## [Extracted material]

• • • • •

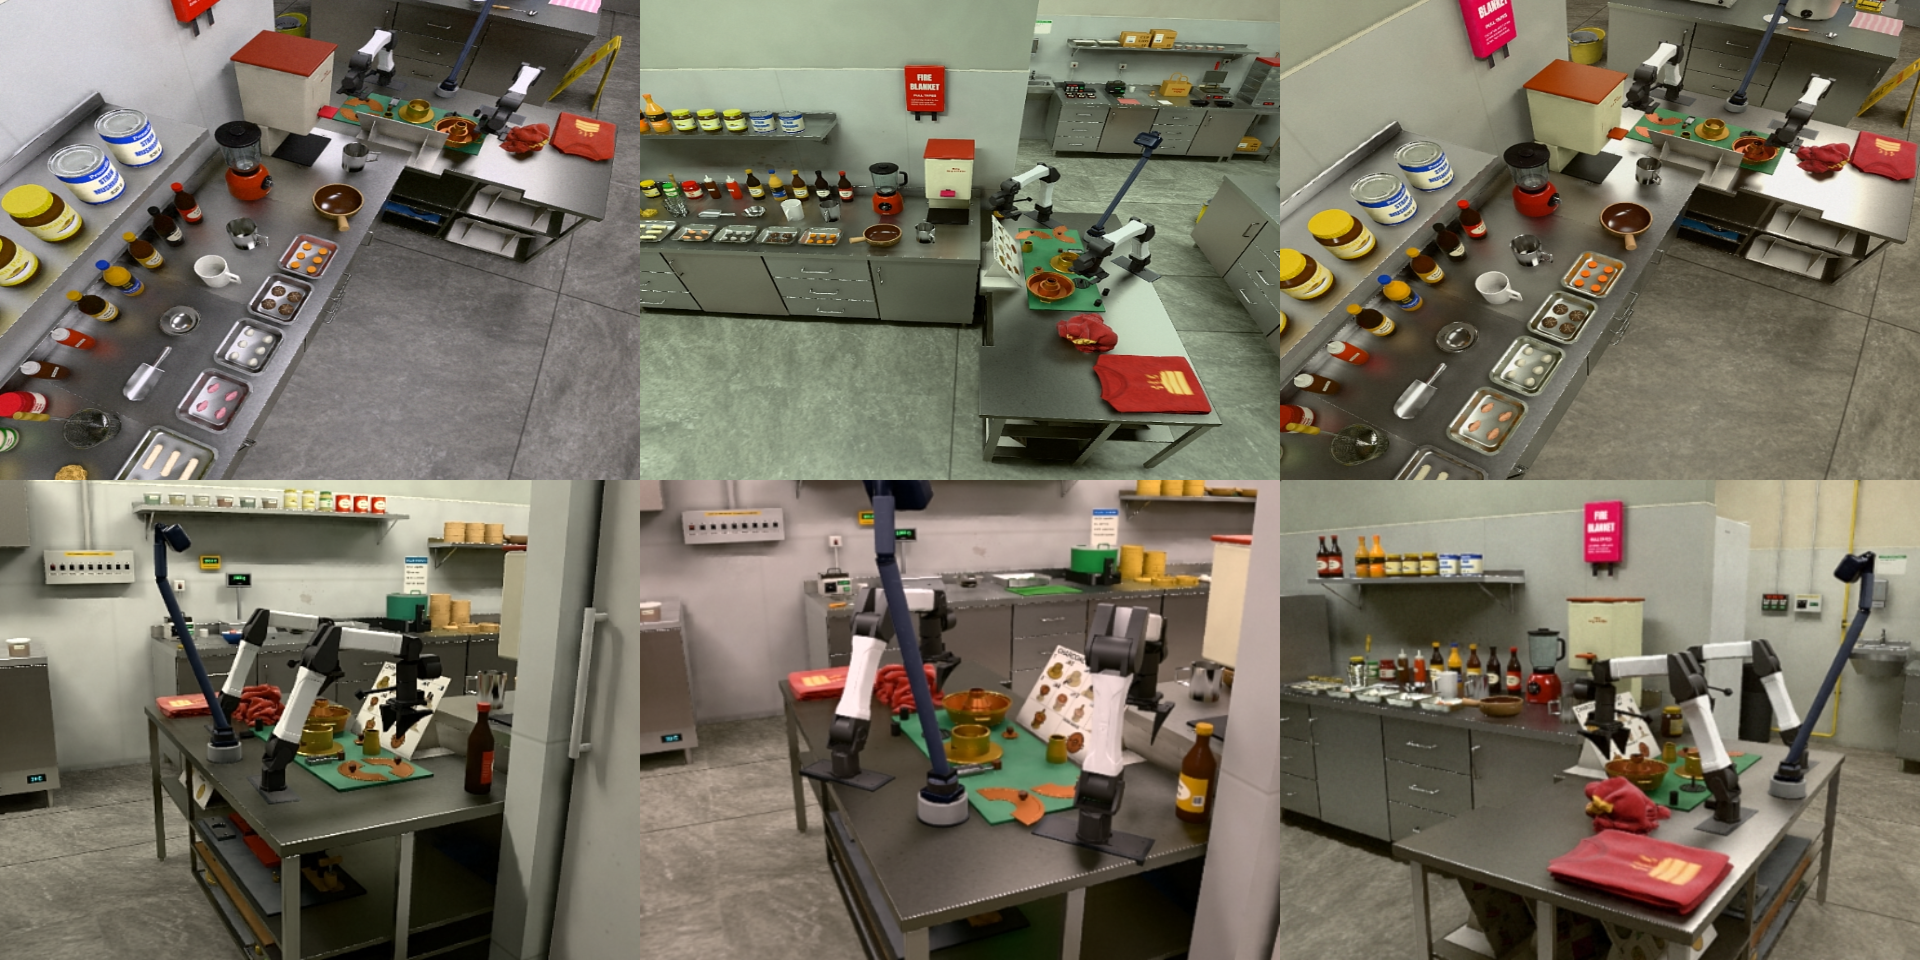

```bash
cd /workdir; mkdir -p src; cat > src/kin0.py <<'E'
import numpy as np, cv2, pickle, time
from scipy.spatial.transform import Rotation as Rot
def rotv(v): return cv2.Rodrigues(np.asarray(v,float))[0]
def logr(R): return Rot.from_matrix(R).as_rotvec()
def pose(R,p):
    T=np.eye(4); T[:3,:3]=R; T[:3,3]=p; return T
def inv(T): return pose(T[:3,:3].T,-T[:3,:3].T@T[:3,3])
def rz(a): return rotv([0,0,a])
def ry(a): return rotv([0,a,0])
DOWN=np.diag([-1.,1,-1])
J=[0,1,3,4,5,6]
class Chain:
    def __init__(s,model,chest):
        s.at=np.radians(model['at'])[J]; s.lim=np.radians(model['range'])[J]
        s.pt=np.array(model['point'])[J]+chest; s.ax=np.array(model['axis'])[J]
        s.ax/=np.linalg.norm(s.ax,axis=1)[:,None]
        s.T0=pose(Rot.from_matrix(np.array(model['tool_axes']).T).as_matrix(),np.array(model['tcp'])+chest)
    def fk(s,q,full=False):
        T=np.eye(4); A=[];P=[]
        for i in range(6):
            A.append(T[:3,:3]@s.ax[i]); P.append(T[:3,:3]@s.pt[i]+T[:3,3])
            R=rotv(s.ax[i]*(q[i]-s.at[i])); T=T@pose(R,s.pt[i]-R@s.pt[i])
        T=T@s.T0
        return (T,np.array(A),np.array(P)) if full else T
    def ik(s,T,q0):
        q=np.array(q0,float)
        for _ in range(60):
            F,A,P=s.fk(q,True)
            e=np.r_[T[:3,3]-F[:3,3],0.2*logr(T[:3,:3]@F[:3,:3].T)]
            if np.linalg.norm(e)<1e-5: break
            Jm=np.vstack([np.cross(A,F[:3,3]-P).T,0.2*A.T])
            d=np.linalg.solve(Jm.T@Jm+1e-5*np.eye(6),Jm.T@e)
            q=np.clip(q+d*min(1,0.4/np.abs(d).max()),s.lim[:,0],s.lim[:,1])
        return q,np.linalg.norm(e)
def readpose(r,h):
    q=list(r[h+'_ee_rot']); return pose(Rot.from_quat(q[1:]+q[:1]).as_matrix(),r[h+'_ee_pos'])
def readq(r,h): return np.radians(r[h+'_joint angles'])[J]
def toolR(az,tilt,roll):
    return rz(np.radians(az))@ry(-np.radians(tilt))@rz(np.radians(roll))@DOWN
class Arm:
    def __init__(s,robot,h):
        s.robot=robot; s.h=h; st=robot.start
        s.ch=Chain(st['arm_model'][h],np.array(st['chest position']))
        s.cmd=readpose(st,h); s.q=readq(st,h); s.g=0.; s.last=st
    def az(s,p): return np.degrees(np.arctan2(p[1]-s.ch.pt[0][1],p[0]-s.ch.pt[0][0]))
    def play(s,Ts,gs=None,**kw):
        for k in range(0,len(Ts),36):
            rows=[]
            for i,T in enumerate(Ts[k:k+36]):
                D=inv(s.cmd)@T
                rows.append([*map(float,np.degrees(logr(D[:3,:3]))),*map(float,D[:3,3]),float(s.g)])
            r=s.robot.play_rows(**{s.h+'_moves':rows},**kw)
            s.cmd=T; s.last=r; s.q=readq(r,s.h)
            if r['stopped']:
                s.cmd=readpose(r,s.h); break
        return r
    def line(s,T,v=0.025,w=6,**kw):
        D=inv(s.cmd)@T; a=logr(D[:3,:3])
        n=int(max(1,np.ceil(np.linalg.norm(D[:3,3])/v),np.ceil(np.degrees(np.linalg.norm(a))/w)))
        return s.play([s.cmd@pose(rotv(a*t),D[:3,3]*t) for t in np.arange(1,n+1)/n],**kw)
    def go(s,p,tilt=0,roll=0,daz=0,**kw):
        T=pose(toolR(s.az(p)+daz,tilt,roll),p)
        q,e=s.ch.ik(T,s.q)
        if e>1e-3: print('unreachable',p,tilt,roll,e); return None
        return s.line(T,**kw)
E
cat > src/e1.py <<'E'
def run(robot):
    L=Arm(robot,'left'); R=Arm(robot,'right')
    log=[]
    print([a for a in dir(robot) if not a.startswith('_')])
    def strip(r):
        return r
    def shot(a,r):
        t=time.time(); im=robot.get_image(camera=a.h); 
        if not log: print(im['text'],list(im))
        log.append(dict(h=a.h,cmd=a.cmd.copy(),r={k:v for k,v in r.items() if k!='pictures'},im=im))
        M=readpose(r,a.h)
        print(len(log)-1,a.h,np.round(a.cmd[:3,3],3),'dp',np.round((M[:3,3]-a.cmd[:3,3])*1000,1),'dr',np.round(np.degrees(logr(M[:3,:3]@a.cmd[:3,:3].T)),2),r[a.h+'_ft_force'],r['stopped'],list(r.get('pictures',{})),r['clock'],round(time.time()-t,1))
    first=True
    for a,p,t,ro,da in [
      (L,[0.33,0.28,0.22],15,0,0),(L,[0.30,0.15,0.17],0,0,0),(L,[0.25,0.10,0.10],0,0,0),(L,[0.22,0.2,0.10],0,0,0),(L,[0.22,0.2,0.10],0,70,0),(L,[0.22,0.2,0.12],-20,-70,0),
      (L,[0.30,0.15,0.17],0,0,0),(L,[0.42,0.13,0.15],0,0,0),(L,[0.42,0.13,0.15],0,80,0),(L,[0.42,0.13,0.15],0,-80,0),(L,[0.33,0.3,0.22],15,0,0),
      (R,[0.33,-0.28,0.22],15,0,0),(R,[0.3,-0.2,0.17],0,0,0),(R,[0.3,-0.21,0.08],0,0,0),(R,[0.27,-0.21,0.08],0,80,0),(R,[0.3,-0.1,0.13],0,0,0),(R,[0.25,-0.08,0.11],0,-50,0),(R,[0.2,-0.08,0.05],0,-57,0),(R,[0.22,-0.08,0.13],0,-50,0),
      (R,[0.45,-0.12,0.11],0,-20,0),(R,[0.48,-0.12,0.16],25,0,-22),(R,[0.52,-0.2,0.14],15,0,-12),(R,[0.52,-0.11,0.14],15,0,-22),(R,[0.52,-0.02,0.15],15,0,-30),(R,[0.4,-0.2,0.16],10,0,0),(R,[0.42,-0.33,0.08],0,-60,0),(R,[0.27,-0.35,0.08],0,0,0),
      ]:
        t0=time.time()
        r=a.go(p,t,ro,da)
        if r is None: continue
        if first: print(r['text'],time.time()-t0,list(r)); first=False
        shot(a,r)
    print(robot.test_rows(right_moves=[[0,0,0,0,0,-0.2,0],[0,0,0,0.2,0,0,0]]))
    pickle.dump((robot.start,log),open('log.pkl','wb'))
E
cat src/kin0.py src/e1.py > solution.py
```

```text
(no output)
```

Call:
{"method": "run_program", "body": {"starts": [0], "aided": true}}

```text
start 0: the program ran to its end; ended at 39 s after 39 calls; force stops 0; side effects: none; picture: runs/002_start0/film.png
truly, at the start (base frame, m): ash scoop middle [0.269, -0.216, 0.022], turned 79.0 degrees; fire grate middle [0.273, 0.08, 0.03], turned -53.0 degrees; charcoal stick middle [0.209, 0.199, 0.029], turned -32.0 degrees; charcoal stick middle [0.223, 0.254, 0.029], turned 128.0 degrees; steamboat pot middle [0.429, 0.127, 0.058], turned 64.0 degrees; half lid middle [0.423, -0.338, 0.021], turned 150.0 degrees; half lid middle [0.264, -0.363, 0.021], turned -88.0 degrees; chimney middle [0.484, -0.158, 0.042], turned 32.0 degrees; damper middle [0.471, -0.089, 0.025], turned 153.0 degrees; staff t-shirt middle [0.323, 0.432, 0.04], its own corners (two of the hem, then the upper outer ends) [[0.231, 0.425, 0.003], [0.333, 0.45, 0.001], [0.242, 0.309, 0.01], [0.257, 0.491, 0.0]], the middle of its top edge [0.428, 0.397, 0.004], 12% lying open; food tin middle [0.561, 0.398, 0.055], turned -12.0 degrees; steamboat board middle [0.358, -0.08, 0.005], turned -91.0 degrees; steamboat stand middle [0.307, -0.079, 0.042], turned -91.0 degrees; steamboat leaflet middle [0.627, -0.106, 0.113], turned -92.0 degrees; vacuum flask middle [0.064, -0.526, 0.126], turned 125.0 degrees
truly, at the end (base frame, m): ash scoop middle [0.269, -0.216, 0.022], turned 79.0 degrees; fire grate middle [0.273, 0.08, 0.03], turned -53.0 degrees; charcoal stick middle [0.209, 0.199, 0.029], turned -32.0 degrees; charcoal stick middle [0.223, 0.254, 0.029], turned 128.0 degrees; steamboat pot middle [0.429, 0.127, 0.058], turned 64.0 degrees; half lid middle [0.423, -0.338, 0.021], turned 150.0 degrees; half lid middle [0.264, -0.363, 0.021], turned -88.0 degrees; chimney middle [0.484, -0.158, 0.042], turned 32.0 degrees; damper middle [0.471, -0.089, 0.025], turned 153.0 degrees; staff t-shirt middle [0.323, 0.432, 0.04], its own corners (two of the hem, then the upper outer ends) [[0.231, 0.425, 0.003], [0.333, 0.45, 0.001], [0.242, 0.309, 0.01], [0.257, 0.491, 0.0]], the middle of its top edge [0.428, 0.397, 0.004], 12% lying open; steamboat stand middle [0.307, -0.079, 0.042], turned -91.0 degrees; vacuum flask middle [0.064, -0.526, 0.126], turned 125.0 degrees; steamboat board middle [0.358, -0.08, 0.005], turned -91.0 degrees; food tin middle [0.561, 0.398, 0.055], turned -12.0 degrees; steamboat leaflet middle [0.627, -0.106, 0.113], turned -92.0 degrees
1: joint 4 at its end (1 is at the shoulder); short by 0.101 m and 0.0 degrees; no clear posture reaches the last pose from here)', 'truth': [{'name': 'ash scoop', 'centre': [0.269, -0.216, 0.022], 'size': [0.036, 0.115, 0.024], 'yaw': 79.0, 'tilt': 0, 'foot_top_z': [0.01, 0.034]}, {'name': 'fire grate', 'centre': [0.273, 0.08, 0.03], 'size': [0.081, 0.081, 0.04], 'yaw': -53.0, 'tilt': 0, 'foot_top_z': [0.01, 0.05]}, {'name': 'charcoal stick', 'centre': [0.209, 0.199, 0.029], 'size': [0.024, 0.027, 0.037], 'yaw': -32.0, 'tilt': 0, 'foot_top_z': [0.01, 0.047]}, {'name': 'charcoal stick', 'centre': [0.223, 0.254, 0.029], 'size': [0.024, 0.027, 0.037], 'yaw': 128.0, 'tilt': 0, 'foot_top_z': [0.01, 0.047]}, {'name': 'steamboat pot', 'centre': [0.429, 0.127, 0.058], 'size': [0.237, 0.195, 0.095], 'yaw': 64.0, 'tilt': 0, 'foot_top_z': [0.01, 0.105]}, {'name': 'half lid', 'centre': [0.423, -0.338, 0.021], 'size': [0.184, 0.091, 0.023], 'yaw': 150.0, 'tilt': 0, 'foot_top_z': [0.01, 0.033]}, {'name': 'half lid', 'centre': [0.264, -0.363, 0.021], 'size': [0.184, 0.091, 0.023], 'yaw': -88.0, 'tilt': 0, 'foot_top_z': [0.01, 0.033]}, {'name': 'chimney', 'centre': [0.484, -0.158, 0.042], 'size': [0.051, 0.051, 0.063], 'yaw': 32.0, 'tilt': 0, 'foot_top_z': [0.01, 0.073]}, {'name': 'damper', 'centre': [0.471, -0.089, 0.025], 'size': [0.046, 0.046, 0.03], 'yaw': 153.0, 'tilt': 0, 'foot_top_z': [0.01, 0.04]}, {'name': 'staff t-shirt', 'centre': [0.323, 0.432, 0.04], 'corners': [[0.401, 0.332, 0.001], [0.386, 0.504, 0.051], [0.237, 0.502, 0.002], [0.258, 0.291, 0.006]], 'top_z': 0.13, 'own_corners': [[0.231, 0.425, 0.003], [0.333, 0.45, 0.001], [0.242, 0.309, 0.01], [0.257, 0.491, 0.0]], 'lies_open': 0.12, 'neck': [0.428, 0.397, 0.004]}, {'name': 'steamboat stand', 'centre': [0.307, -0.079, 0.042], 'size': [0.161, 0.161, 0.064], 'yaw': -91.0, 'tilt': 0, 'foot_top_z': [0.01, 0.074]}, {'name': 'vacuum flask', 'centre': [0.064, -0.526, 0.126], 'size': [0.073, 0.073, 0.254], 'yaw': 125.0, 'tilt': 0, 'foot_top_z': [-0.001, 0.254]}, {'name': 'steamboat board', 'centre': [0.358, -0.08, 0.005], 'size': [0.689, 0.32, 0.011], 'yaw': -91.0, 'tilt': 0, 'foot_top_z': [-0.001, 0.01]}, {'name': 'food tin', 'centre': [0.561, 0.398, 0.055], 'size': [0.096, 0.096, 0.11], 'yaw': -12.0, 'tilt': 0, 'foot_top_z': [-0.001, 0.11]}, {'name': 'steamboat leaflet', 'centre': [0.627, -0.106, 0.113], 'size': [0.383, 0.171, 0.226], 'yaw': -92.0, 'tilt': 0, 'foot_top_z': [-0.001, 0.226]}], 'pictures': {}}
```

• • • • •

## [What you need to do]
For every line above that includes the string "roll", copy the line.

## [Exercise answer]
def toolR(az,tilt,roll):
    return rz(np.radians(az))@ry(-np.radians(tilt))@rz(np.radians(roll))@DOWN
    def go(s,p,tilt=0,roll=0,daz=0,**kw):
        T=pose(toolR(s.az(p)+daz,tilt,roll),p)
        if e>1e-3: print('unreachable',p,tilt,roll,e); return None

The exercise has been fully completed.